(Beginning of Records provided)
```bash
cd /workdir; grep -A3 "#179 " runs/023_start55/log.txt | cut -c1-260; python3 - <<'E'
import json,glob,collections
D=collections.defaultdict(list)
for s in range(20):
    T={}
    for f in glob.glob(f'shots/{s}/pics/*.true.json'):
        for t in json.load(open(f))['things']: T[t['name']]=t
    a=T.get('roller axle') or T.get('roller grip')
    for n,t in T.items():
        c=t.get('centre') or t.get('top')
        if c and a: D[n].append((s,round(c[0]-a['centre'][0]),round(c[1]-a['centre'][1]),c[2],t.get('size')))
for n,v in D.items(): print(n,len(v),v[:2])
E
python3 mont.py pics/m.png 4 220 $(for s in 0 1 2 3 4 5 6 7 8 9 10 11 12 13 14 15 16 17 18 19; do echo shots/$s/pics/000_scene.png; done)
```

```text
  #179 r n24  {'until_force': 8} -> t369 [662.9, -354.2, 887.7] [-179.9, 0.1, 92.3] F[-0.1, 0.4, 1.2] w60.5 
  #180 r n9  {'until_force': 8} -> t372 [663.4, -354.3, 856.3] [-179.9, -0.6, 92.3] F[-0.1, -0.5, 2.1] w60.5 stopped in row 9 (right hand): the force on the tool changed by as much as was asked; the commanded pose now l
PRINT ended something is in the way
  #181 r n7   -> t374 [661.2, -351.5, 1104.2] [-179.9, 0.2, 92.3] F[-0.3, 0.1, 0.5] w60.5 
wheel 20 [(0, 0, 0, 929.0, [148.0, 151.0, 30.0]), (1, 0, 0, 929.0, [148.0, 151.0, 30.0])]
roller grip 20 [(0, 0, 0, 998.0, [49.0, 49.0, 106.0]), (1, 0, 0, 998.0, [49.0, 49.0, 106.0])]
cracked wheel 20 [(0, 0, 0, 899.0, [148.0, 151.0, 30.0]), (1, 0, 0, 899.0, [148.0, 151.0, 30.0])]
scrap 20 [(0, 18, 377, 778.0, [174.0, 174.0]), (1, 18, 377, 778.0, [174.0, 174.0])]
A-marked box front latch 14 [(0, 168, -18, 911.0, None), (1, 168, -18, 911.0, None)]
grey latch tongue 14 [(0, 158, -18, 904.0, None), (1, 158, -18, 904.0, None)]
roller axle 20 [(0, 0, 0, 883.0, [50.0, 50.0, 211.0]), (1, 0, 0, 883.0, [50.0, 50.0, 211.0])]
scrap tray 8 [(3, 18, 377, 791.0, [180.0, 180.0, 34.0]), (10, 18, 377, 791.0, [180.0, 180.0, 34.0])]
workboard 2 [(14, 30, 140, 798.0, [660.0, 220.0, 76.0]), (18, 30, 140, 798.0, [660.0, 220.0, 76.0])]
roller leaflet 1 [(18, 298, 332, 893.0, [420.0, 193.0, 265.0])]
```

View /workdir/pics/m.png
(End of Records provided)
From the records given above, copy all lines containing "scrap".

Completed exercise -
scrap 20 [(0, 18, 377, 778.0, [174.0, 174.0]), (1, 18, 377, 778.0, [174.0, 174.0])]
scrap tray 8 [(3, 18, 377, 791.0, [180.0, 180.0, 34.0]), (10, 18, 377, 791.0, [180.0, 180.0, 34.0])]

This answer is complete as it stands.